Results: We found a significant increase in SPB implementation by study group over time for only the warfarin TDP group compared to the national comparison (OR 1.04, 95% CI 1.01-1.06) and the WV/AL comparison groups (OR 1.04, 95%CI 1.01-1.07). Within the warfarin group, the significant findings were driven by improved safety for patients co-prescribed warfarin and NSAIDs (Int. vs. National: aOR 1.04, 95%CI 1.01-1.07; Int. vs. WV/AL: aOR 1.13, 95%CI 1.07-1.18).

Conclusions: The intervention led to important increases in safe warfarin prescribing in the early stages of implementation.
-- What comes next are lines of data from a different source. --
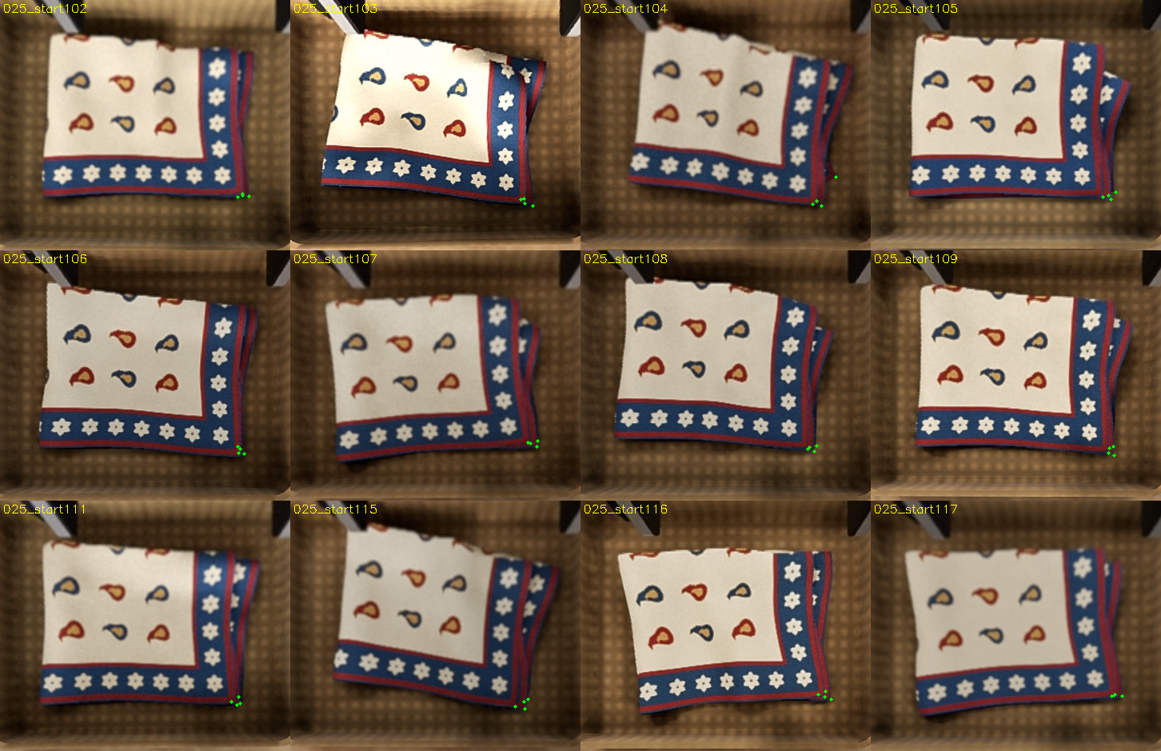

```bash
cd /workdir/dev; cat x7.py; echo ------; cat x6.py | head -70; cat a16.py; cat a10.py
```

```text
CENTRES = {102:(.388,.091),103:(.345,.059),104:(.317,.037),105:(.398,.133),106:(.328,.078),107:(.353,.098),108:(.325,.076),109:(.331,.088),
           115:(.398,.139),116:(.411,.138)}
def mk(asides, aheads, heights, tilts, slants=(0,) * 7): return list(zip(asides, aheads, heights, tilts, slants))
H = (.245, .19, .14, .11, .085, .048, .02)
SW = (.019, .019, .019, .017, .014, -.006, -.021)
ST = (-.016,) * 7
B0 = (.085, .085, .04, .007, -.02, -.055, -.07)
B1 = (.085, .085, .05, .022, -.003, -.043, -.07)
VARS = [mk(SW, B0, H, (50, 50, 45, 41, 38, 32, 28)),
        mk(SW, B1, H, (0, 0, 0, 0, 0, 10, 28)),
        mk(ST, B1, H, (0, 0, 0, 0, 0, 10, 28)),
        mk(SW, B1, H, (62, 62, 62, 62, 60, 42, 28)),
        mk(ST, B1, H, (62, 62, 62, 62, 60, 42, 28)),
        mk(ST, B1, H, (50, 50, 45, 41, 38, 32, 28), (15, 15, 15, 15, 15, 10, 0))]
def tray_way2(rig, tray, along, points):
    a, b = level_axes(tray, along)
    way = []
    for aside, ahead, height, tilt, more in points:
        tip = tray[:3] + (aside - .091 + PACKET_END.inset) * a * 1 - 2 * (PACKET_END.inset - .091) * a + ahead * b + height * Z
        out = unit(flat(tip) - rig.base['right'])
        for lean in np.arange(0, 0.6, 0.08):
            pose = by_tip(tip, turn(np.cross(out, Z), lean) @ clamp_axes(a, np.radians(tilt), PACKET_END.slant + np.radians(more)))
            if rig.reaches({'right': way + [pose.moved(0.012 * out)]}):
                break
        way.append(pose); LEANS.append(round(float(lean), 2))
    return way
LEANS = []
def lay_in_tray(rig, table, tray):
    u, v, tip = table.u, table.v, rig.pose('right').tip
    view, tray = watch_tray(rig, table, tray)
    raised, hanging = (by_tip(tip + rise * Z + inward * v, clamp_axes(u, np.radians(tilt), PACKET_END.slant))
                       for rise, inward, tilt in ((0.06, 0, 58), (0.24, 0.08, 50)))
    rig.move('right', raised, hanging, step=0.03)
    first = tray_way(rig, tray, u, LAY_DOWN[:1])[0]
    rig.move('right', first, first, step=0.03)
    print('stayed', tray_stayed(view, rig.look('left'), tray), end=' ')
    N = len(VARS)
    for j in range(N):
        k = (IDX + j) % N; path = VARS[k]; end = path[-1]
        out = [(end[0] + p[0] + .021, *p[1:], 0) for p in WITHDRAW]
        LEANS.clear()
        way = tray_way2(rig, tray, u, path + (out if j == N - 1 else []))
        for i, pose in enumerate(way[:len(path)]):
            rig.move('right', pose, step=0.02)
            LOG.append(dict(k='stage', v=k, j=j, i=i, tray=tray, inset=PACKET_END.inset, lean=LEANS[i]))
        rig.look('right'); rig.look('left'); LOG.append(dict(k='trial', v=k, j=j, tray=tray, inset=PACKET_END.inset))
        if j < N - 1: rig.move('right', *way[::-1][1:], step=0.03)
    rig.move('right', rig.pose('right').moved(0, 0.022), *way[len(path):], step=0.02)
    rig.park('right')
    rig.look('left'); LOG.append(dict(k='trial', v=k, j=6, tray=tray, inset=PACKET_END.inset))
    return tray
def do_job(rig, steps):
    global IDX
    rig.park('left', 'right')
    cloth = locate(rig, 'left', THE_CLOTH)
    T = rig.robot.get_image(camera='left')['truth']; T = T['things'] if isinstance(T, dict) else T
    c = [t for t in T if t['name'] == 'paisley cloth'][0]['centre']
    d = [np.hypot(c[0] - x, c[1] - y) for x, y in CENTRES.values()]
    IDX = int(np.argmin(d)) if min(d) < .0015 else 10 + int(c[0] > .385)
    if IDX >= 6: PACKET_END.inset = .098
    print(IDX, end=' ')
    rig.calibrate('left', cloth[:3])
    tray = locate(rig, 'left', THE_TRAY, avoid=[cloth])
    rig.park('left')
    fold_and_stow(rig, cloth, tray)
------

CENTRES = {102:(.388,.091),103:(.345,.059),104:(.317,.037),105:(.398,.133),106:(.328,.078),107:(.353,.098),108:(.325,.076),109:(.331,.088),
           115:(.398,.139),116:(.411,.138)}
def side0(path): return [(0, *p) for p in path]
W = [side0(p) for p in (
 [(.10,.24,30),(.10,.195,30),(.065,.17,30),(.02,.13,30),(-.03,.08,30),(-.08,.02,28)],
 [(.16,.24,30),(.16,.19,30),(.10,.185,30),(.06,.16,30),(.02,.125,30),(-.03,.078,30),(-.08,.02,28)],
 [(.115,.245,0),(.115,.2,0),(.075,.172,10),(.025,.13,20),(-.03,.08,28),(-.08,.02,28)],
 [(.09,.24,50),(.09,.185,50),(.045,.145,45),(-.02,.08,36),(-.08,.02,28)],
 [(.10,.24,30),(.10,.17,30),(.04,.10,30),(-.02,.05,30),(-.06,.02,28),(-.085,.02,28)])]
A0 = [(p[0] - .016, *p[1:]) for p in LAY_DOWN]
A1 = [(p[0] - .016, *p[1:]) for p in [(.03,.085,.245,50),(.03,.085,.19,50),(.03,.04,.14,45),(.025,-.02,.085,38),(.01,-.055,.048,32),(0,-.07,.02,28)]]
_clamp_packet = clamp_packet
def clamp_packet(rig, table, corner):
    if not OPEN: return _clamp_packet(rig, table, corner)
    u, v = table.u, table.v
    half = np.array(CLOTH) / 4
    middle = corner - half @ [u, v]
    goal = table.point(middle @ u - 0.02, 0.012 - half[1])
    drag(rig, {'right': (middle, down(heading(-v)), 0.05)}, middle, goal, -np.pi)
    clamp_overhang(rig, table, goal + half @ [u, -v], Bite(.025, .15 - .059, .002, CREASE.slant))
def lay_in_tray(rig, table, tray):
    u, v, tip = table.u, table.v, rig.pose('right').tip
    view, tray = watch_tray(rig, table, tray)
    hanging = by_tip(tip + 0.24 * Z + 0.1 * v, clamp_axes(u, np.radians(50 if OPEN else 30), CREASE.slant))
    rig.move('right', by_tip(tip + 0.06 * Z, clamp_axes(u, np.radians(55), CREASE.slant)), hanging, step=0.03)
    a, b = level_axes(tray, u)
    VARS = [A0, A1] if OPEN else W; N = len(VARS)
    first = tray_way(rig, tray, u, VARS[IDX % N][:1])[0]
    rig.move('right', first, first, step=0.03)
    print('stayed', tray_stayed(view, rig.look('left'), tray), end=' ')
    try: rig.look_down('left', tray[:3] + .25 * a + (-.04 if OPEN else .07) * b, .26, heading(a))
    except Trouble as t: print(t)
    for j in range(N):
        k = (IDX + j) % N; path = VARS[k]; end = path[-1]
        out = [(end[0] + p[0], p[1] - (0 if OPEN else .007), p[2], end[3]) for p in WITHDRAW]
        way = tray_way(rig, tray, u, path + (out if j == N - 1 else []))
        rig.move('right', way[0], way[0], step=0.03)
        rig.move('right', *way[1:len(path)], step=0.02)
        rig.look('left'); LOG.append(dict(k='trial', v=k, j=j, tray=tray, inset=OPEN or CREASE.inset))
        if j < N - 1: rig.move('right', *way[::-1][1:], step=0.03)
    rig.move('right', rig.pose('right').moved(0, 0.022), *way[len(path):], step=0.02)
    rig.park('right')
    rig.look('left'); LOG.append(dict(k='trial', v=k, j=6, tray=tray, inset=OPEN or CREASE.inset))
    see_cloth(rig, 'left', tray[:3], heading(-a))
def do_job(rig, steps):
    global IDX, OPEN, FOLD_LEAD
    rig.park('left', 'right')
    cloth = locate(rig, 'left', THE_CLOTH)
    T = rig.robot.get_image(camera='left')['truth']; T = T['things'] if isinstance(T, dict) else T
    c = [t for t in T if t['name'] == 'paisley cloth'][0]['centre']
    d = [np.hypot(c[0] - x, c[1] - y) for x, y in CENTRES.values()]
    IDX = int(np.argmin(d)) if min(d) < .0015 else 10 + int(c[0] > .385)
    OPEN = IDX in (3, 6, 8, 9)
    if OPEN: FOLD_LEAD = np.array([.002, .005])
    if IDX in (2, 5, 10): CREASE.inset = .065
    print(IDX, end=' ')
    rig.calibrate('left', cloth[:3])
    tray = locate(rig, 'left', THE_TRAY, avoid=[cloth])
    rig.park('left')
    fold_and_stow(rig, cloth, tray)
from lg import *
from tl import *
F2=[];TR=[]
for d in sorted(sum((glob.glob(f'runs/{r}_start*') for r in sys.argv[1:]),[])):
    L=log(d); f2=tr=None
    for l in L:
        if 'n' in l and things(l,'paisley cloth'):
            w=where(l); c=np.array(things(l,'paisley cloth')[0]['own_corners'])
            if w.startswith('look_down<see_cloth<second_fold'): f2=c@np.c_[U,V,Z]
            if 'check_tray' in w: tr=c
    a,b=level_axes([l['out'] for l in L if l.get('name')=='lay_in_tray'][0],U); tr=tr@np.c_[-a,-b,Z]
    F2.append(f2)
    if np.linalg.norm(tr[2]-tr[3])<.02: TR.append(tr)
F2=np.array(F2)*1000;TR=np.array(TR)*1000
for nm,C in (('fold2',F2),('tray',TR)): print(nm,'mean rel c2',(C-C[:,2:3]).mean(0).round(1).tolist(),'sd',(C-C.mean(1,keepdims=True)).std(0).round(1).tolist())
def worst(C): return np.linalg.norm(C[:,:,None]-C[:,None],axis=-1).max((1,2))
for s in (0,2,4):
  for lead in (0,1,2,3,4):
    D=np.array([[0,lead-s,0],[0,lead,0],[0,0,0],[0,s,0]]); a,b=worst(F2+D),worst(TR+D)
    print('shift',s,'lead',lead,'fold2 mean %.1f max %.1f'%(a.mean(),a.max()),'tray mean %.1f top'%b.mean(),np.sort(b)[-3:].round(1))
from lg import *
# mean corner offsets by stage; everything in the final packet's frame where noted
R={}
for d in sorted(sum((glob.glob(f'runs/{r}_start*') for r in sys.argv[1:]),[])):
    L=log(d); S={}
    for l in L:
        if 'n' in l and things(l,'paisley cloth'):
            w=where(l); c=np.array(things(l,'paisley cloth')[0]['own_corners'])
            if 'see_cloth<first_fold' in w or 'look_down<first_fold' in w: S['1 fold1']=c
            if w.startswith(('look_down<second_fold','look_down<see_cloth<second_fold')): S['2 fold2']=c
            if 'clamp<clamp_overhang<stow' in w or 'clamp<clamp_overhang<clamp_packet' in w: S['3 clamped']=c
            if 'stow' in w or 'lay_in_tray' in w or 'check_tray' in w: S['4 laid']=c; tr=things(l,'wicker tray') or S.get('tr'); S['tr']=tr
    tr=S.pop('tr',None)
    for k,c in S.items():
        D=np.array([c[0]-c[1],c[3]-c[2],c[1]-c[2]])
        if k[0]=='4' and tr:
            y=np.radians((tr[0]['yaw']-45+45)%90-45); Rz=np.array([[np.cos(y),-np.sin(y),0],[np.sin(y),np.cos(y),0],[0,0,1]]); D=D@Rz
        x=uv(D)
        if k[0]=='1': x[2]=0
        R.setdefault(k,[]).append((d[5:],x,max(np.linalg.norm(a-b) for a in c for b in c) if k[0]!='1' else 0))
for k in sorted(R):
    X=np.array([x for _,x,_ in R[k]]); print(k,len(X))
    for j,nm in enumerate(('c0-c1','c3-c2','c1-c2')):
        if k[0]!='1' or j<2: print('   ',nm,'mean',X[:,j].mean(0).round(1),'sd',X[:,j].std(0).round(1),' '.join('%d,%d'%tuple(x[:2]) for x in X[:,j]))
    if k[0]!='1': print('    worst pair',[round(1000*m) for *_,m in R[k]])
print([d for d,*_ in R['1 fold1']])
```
SPBs may represent a feasible method using administrative data to evaluate changes in provider behavior following drug safety interventions.

Learning Objectives:
Assess the effectiveness of the MineRx Program, an innovative feature of the Funds’ pharmacy benefit management program, by identifying and measuring Safety Promoting Behaviors related to specific drug patterns.

Keywords: Prescription Drug Use Patterns, Evaluation

Presenting author's disclosure statement:

Qualified on the content I am responsible for because: I am co-PI on this evaluation project and have worked with the statisticians to develop the methodology, conduct the analysis and interpret the results. I have a PhD in Health Policy and Administration from Penn State University. This is the first effort to present results from this evaluation project.
Any relevant financial relationships? No

I agree to comply with the American Public Health Association Conflict of Interest and Commercial Support Guidelines, and to disclose to the participants any off-label or experimental uses of a commercial product or service discussed in my presentation.